Stocks dip deeper into bear market ahead of big Fed news
NEW YORK – Most stocks on Wall Street dipped Tuesday in their first trading after tumbling into a bear market on worries that high inflation will push central banks to clamp the brakes too hard on the economy.
The S&P 500 fell 14.15, or 0.4%, to 3,735.48 as investors braced for the Federal Reserve’s announcement on Wednesday about how sharply it will raise interest rates. It wobbled between losses and gains through the day after a couple big companies flexed financial strength with stronger profits and payouts to shareholders.
The Dow Jones Industrial Average fell 151.91 points, or 0.5%, to 30,364.83. The Nasdaq composite rose 19.12, or 0.2%, to 10,828.35 after swinging between a a loss of 0.7% and a gain of 1.1%.
Despite the swings, trading across markets was still calmer than during Monday’s worldwide rout, which sent the S&P 500 down 3.9%. Stocks fell more than 1% in Tokyo and Paris but rose that much in Shanghai. A measure of nervousness among investors on Wall Street eased, even as Treasury yields again pierced their highest levels in more than a decade.
Cryptocurrency prices continued to swing. They’ve been among the hardest-hit in this year’s sell-off for markets as the Federal Reserve and other central banks raise interest rates to rein in inflation and forcefully turn off the “easy mode” that helped prop up markets for years. Bitcoin was down nearly 5% in afternoon trading and sitting at $22,201, according to CoinDesk. It earlier fell to nearly 70% below its record of $68,990.90 set late last year.

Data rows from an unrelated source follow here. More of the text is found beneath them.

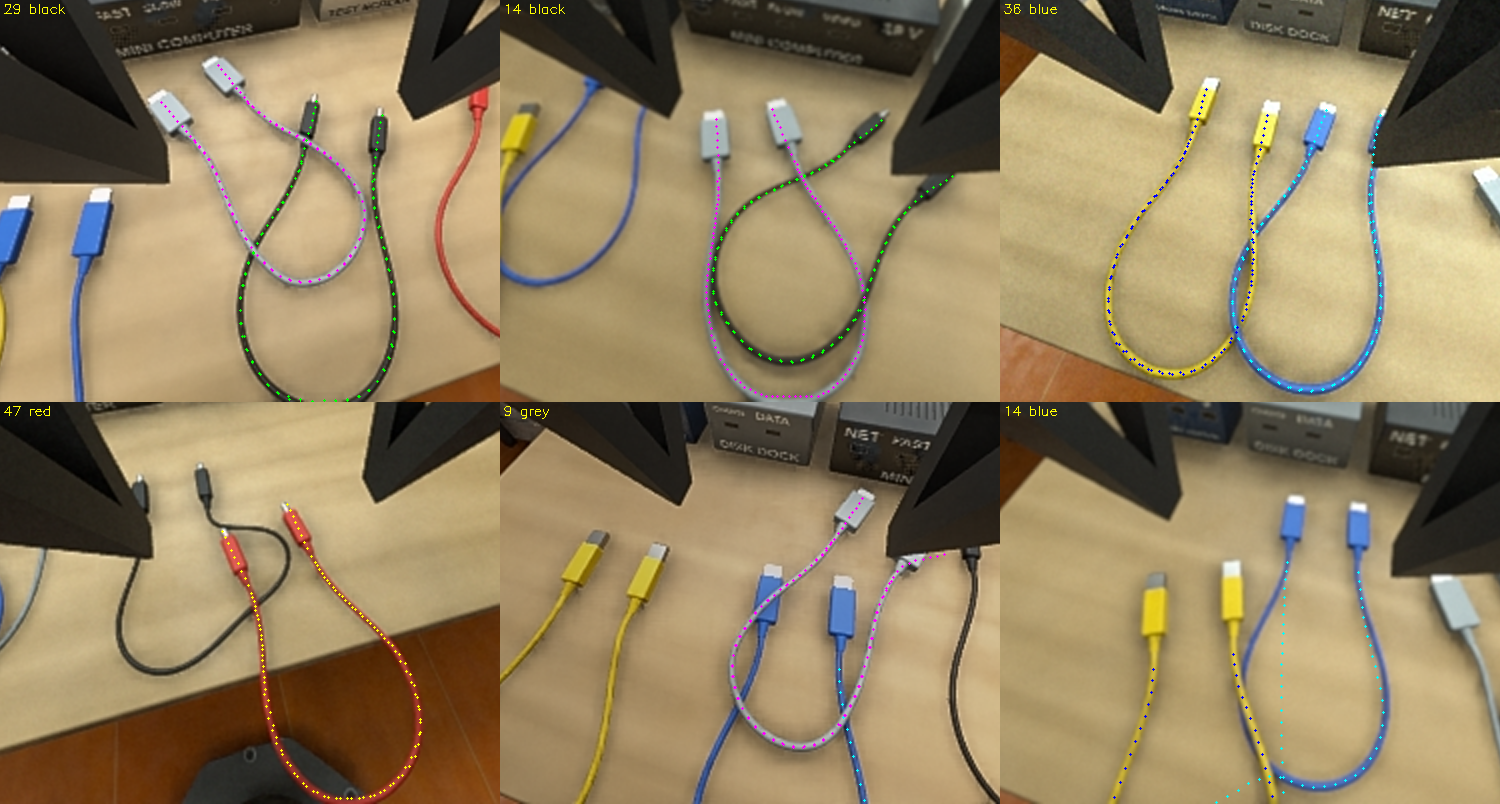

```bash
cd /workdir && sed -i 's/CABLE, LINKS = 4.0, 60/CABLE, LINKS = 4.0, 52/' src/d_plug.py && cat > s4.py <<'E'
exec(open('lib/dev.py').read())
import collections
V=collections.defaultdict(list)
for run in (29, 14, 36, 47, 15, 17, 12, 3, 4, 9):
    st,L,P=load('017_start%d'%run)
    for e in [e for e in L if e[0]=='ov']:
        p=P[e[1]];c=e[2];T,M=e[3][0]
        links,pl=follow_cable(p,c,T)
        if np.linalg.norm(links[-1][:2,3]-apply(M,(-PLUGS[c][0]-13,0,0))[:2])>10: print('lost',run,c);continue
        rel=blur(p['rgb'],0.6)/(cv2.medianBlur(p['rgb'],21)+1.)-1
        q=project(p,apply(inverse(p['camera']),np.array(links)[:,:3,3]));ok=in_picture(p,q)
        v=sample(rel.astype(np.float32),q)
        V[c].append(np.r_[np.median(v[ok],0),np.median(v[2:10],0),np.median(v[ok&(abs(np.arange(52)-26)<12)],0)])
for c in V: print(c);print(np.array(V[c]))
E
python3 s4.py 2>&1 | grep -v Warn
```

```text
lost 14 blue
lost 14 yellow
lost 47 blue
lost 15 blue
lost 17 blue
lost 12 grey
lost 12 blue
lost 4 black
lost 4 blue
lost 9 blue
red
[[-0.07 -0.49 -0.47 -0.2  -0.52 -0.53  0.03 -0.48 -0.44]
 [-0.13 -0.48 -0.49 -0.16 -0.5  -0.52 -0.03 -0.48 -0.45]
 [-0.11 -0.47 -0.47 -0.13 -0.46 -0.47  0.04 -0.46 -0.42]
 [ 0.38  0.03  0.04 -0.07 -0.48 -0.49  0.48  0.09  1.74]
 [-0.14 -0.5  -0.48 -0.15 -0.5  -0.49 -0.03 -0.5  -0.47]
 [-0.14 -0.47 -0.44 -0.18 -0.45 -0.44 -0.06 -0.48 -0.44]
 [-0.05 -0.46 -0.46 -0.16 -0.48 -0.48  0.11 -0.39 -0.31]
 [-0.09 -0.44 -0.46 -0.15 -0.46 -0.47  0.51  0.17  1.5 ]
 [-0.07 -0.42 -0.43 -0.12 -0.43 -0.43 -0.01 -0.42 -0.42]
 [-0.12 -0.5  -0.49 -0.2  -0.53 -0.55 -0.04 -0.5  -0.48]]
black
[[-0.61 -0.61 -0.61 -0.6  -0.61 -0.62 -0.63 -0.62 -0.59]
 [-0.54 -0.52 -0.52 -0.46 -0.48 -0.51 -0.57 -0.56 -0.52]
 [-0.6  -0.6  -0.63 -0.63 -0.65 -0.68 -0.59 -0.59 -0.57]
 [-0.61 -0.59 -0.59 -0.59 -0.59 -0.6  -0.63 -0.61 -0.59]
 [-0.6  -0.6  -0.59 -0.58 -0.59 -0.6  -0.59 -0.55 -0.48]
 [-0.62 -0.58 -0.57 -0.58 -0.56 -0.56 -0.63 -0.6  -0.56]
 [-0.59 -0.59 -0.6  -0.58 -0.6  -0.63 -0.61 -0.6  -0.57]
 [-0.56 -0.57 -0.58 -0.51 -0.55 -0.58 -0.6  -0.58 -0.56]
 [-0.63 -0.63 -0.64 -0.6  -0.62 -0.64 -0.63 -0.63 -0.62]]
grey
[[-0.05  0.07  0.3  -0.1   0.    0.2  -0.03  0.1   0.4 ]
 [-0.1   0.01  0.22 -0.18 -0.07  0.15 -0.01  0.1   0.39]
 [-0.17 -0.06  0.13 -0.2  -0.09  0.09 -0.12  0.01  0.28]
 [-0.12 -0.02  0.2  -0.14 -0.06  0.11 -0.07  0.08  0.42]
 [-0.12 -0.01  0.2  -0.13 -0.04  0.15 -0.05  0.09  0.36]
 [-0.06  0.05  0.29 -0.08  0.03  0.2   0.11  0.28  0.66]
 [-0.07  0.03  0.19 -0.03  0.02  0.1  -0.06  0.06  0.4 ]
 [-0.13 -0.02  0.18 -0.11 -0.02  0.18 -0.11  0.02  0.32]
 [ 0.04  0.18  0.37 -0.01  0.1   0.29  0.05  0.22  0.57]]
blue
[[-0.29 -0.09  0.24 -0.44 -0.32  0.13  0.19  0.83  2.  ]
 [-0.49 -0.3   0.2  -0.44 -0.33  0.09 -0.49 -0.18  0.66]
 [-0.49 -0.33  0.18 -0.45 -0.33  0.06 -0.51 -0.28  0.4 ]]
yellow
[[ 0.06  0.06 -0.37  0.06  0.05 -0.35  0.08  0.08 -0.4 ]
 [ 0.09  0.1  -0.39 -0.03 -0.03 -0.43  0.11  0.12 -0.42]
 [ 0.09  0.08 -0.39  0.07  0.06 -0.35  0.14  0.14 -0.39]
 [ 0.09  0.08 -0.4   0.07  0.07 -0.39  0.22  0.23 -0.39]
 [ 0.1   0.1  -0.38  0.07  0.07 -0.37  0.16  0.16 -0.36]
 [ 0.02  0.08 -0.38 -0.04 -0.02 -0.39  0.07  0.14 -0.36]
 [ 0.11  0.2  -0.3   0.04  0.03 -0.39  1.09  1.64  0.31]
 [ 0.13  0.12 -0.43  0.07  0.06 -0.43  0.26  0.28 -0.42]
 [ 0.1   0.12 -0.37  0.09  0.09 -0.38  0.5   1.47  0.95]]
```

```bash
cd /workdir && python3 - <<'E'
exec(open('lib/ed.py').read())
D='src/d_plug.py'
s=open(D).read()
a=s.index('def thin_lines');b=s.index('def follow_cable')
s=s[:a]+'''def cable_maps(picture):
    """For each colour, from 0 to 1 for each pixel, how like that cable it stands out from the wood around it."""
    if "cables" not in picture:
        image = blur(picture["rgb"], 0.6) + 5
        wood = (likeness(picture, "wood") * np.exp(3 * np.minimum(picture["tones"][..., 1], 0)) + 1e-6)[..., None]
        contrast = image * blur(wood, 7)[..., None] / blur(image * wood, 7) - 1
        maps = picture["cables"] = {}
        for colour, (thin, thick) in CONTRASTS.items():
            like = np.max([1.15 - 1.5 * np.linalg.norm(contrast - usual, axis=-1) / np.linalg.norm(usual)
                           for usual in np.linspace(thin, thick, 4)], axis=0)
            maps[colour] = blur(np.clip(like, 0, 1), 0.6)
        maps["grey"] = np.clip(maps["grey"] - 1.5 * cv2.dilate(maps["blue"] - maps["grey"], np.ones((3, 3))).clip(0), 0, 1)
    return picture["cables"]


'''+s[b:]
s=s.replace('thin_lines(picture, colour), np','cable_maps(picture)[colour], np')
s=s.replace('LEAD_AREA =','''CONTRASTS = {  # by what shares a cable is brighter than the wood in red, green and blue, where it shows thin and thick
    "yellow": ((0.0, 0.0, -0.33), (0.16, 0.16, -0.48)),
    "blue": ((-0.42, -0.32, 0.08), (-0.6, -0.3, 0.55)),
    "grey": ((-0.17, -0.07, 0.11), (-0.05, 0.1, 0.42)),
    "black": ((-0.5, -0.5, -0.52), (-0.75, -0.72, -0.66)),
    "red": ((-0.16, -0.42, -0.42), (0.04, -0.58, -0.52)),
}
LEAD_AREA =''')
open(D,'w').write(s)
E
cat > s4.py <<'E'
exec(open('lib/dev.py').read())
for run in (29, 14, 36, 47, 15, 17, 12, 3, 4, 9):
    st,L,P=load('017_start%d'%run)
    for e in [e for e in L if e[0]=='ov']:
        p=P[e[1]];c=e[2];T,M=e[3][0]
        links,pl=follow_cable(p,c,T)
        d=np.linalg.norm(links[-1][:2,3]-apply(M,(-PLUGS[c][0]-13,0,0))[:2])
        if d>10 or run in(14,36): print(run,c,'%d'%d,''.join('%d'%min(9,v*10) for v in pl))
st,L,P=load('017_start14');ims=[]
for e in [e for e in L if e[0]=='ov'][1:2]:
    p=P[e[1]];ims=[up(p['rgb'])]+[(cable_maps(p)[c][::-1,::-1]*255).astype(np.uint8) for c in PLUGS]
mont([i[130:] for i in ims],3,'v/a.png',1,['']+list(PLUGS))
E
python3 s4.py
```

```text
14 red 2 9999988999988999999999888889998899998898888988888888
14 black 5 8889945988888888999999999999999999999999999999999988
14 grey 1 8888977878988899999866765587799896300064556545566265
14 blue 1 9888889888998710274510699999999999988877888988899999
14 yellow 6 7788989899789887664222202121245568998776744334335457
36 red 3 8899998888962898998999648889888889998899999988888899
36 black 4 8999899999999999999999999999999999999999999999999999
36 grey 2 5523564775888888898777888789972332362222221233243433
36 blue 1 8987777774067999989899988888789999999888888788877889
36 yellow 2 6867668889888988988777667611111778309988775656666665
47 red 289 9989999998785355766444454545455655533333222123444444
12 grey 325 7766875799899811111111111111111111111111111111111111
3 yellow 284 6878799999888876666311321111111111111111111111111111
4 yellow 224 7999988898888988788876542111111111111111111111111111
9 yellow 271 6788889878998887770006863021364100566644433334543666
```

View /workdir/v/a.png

Offering some support to the market was a report that showed inflation at the wholesale level was a touch lower in May than expected, though it remains very high.
It was the first trading for U.S. stocks after the S&P 500 closed Monday at 21.8% below its record set early this year. That put it in a bear market, which is what investors call a drop of 20% or more.
At the center of the sell-off is the Federal Reserve’s effort to control inflation by raising interest rates. The Fed is scrambling to get prices under control and its main method is to raise rates, but that is a blunt tool that could slow the economy too much and cause a recession.
The shift toward higher rates has reversed the spectacular rise for markets spurred by massive support from central banks after the pandemic hit in early 2020. The S&P 500 more than doubled from late March 2020 through its peak in January. It was the shortest bull market on record going back to 1929, which followed the shortest bear market on record, according to S&P Dow Jones Indices.
Higher rates typically make investors less willing to pay high prices for risky investments. That’s why some of the biggest stars of the earlier low-rate era have been some of the worst hit in this year’s rout, including bitcoin and high-growth technology stocks. Netflix is down more than 70% in 2022.
Gold for August delivery fell $18.30 to $1,813.50 an ounce. Silver for July delivery fell 31 cents to $20.95 an ounce and July copper fell 5 cents to $4.16 a pound.
The dollar rose to 135.30 Japanese yen from 134.28 yen. The euro fell to $1.0411 from $1.0425.